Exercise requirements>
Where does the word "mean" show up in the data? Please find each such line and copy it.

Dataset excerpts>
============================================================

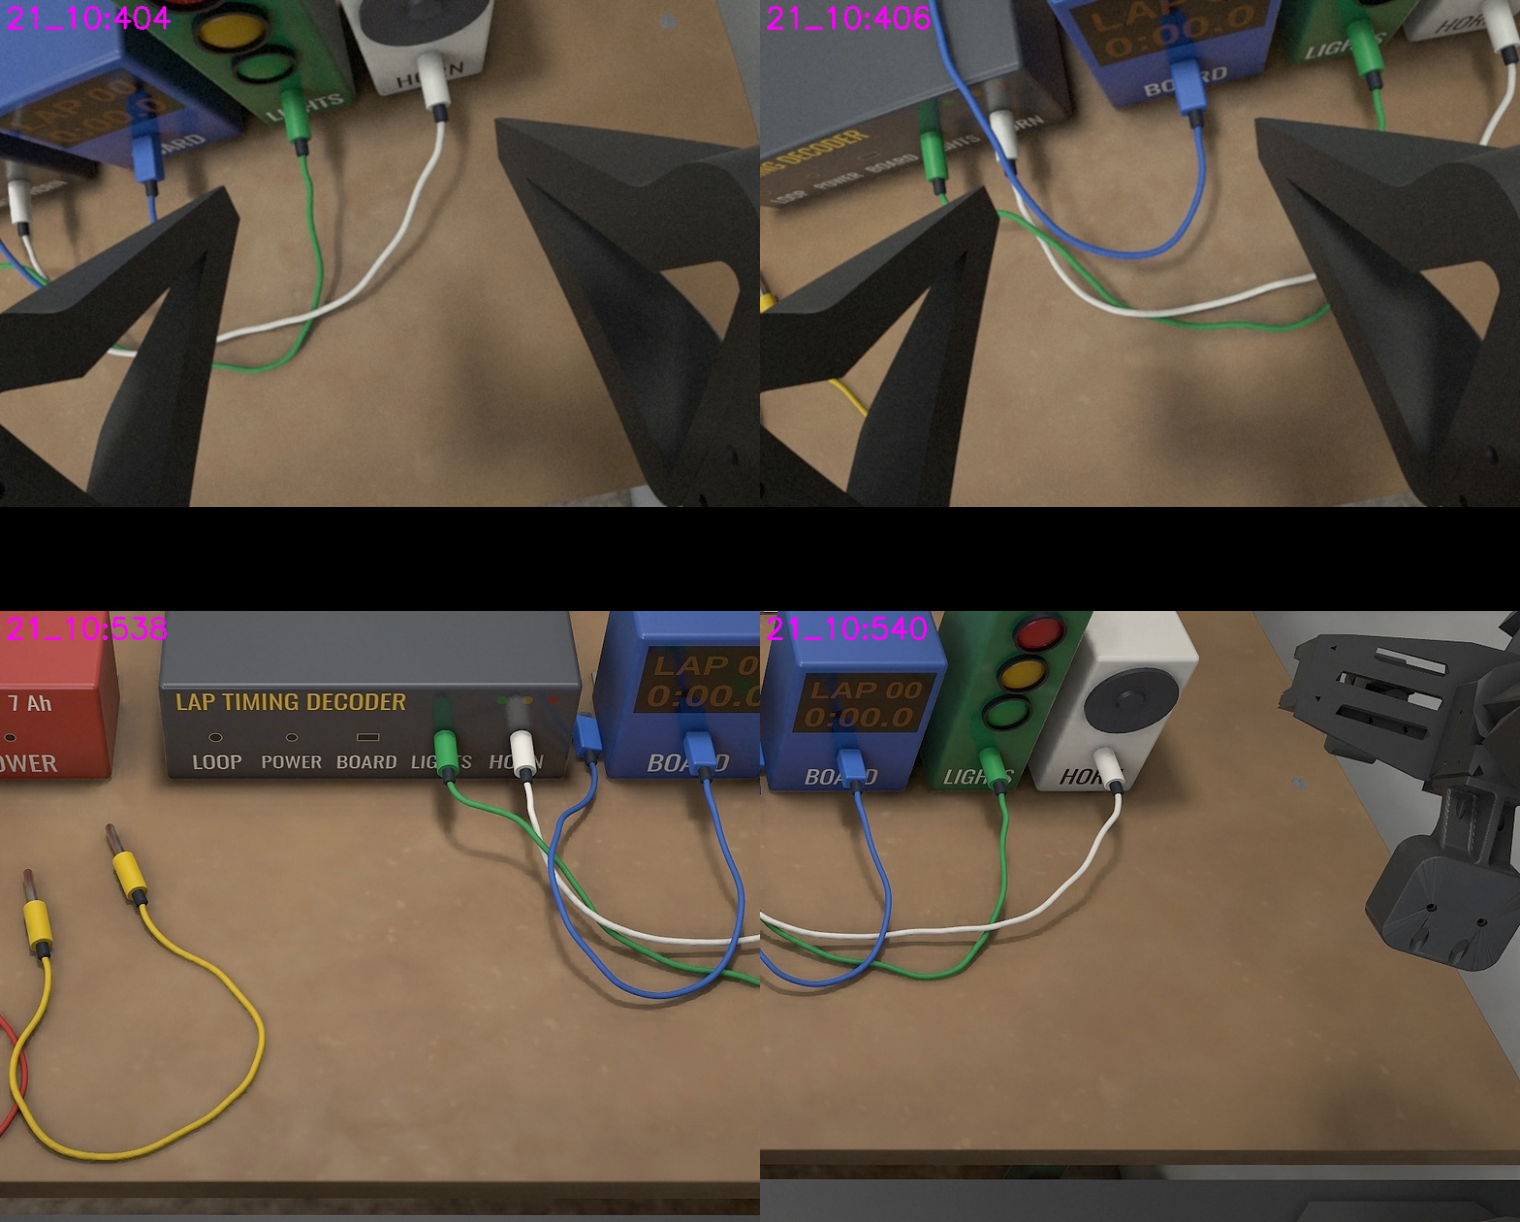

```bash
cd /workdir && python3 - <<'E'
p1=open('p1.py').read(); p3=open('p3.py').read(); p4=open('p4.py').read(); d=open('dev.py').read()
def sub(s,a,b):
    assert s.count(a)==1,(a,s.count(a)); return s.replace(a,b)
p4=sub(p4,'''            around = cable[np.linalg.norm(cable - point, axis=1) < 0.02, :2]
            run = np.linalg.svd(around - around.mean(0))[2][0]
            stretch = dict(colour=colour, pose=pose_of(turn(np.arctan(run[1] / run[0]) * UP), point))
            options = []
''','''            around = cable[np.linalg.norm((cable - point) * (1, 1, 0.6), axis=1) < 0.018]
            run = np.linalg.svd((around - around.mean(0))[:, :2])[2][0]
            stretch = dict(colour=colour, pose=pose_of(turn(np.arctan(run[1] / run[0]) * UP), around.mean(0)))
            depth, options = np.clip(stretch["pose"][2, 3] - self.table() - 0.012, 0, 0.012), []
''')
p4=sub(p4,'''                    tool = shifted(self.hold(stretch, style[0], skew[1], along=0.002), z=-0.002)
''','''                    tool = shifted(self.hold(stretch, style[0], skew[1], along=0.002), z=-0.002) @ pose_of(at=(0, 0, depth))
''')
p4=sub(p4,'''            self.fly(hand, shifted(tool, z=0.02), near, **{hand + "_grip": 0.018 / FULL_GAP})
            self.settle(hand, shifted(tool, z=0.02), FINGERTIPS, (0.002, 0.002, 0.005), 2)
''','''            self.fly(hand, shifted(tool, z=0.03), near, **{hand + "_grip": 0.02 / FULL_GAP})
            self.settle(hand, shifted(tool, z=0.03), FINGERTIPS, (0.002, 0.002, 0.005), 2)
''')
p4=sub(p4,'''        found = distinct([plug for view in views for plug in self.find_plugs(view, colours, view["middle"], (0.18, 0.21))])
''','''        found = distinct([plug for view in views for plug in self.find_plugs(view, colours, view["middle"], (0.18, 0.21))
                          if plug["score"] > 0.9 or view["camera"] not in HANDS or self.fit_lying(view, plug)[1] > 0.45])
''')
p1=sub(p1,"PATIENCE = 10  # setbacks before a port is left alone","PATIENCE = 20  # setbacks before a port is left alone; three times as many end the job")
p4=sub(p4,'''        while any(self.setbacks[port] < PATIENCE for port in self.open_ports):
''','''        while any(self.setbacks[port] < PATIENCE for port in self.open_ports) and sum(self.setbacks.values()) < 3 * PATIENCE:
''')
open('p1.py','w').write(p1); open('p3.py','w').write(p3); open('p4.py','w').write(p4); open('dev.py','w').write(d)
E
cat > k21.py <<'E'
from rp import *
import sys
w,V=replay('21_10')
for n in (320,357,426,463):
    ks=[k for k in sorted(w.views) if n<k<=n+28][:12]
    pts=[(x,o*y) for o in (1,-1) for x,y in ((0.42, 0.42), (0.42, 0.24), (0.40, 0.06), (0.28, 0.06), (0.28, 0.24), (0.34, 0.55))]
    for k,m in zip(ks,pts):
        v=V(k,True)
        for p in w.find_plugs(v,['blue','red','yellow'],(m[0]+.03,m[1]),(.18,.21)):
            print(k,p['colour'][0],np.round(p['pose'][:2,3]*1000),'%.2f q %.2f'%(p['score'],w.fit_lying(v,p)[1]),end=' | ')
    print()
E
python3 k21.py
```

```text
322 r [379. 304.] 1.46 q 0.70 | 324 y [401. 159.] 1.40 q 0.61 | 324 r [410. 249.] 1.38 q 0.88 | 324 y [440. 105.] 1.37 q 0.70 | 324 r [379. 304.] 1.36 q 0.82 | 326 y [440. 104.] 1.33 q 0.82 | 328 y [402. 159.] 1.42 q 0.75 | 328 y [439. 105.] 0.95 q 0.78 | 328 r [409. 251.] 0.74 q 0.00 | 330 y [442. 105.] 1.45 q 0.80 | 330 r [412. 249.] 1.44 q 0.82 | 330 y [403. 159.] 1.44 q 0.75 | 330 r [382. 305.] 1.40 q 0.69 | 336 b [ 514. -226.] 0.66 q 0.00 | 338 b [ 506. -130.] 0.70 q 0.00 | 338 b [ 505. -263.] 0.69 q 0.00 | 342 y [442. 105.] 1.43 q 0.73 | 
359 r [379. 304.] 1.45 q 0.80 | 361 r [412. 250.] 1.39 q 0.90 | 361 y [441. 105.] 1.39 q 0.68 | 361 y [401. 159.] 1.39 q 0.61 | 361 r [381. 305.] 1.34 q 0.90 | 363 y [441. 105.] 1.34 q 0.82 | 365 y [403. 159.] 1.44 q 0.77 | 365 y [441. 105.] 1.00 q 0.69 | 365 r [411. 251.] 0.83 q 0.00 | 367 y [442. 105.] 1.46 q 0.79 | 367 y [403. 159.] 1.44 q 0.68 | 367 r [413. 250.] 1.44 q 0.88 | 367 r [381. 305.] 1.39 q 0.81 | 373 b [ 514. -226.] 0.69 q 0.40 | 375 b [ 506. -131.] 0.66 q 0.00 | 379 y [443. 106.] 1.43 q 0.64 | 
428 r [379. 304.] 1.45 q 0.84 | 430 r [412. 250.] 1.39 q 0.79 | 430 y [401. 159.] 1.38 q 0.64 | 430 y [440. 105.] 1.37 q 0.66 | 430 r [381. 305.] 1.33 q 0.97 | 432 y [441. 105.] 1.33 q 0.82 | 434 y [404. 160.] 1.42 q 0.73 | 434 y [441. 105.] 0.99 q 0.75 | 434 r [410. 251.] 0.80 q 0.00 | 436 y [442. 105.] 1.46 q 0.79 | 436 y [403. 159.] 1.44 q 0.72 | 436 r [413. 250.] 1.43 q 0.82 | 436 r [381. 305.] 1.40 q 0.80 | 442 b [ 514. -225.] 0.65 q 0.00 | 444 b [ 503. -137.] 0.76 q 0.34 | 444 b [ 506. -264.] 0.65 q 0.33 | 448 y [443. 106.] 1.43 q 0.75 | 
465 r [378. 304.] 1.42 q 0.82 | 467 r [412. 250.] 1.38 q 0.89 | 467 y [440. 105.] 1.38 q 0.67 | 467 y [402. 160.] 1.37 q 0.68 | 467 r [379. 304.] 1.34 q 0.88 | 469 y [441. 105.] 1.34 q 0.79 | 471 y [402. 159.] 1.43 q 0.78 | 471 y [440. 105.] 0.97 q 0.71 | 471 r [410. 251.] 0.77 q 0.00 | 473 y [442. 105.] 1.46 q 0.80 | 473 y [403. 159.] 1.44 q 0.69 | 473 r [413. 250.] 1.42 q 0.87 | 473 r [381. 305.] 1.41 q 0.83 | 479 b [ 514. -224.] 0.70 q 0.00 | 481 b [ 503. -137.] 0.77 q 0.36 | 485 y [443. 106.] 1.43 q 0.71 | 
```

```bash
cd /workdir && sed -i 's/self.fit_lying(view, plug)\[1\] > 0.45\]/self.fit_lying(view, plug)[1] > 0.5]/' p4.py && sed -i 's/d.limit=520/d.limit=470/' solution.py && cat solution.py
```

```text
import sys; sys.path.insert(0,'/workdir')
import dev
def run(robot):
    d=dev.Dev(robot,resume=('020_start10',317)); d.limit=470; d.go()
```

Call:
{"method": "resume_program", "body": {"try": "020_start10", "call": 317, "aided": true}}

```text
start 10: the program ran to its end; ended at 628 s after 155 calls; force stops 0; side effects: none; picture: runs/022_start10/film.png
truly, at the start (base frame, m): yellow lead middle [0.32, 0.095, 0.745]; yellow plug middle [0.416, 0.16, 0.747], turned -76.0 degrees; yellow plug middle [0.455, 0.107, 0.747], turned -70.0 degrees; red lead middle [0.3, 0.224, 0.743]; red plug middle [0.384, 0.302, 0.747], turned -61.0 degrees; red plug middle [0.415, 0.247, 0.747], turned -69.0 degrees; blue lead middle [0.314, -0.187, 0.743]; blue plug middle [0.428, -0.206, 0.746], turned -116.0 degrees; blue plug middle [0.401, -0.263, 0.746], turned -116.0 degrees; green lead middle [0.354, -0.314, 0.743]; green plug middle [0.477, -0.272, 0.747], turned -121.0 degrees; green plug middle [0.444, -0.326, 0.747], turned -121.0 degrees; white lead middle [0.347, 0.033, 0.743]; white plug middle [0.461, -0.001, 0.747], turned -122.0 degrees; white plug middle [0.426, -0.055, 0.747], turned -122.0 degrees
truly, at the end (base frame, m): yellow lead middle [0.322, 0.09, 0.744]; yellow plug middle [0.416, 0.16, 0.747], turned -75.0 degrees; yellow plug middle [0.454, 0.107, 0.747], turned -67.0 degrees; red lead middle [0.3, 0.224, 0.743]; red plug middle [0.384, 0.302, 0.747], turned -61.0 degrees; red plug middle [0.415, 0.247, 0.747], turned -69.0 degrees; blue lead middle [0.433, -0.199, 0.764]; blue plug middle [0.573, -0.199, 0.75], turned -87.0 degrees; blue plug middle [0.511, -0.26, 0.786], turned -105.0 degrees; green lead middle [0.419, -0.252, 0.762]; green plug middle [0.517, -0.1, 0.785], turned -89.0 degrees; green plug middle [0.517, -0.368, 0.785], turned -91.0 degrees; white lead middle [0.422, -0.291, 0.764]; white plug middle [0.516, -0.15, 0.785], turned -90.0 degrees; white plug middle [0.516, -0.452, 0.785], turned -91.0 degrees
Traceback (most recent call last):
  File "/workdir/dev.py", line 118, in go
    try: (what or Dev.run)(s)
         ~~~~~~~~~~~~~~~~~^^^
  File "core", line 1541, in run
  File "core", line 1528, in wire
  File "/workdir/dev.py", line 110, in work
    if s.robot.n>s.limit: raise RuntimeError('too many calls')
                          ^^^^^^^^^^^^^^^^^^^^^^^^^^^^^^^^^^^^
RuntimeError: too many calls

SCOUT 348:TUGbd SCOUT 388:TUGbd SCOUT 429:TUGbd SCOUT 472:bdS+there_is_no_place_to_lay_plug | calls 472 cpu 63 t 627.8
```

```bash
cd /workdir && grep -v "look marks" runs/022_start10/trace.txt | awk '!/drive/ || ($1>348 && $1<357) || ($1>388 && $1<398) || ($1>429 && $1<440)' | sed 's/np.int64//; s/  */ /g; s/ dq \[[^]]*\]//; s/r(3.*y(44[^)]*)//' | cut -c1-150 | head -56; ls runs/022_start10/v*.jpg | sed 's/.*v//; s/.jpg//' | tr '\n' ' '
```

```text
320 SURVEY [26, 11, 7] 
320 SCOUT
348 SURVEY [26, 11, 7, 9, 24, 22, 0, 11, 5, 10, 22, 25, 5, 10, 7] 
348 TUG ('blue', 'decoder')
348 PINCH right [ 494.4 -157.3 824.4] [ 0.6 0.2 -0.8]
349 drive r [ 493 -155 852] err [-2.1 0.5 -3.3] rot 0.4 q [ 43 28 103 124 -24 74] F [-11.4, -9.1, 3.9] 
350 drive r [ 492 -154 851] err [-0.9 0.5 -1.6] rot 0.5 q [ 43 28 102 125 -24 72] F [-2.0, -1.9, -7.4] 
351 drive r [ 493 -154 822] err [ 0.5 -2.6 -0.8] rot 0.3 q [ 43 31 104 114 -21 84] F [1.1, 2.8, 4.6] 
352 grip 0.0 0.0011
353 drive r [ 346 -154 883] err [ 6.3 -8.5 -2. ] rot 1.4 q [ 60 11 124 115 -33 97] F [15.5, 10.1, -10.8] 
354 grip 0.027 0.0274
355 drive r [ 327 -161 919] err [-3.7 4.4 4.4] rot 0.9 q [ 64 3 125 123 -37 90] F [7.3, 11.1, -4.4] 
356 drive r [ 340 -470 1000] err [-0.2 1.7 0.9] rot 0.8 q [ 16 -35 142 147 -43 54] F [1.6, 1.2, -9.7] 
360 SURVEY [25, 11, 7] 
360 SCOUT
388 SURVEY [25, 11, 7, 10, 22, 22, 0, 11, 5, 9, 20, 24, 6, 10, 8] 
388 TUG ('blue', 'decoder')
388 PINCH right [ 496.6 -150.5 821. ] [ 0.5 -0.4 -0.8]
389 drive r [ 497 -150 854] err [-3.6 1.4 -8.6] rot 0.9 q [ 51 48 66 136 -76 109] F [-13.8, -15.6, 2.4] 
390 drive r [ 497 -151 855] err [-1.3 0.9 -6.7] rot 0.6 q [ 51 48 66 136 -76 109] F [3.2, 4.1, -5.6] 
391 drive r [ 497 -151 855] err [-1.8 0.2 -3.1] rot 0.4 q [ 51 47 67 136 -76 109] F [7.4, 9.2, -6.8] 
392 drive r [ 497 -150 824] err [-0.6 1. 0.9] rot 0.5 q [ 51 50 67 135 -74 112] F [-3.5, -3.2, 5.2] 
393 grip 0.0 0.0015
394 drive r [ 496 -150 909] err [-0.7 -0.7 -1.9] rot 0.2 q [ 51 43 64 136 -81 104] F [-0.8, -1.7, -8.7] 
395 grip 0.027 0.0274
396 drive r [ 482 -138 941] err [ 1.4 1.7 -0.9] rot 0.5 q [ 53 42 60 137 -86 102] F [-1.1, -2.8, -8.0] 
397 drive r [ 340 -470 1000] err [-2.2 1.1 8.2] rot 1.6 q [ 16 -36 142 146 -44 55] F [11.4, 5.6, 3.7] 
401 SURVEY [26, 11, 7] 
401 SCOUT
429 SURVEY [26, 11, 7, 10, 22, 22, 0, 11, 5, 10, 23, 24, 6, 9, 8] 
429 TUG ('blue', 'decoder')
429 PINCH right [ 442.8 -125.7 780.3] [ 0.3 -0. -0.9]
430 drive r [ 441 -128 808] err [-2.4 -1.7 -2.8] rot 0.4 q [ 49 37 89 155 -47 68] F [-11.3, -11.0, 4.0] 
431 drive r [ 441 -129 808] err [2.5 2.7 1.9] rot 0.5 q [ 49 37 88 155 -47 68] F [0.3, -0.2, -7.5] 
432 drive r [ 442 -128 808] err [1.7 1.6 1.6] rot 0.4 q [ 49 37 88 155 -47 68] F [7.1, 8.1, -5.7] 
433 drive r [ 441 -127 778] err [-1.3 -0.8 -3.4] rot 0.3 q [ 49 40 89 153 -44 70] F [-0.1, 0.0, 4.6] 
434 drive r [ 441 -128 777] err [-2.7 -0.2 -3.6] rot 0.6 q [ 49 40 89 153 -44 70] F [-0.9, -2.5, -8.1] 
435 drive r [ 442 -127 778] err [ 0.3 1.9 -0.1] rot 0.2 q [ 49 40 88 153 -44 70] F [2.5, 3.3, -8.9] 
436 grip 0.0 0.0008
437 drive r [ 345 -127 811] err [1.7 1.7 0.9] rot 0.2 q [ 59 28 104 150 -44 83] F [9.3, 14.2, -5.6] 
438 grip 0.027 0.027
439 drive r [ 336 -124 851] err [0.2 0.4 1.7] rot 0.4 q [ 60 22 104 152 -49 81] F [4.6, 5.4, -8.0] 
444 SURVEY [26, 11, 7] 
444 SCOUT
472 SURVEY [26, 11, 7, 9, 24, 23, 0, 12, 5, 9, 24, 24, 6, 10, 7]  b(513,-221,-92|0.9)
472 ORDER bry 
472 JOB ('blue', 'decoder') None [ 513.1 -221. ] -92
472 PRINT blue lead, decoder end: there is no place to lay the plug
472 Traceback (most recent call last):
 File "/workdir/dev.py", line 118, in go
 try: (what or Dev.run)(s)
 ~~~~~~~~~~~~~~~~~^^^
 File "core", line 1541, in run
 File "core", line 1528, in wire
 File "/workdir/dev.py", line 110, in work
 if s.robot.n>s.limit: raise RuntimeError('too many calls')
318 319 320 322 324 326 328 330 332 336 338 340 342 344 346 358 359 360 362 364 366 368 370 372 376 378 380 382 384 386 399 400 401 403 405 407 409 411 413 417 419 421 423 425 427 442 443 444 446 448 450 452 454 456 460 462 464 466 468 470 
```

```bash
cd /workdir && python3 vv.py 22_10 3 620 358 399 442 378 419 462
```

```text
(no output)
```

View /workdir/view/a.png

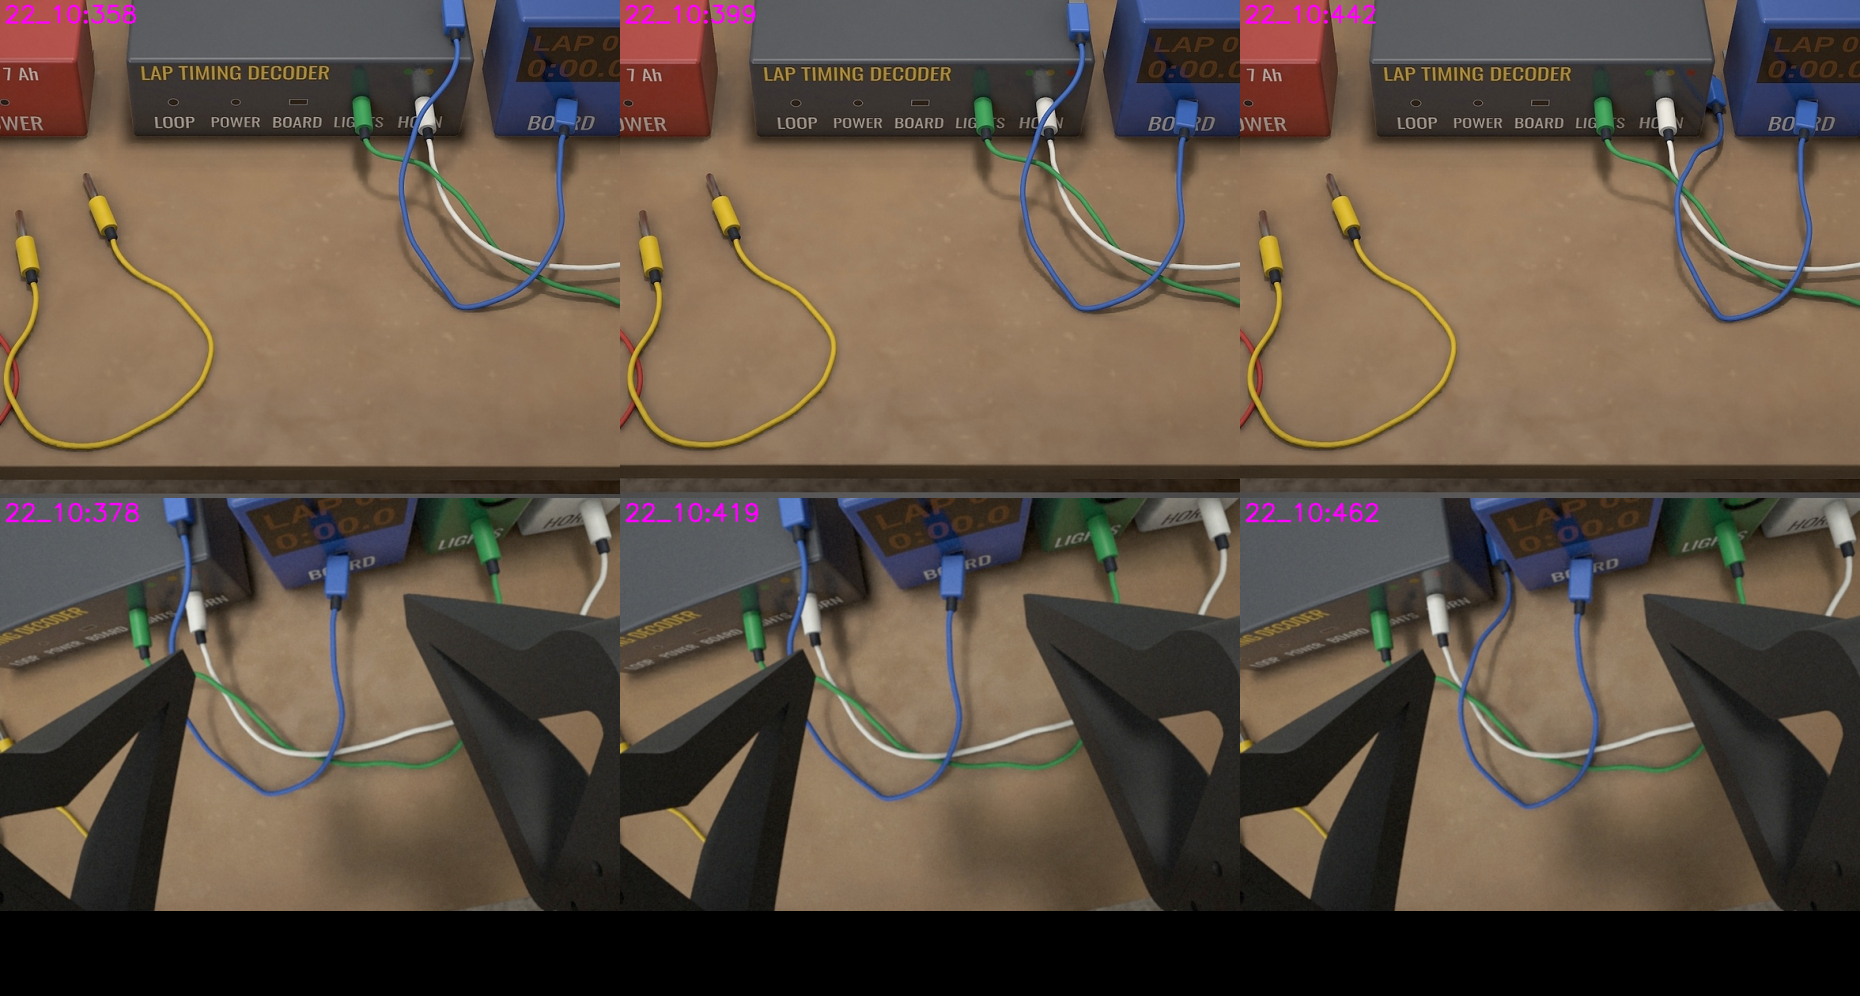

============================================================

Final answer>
            run = np.linalg.svd(around - around.mean(0))[2][0]
            run = np.linalg.svd((around - around.mean(0))[:, :2])[2][0]
            stretch = dict(colour=colour, pose=pose_of(turn(np.arctan(run[1] / run[0]) * UP), around.mean(0)))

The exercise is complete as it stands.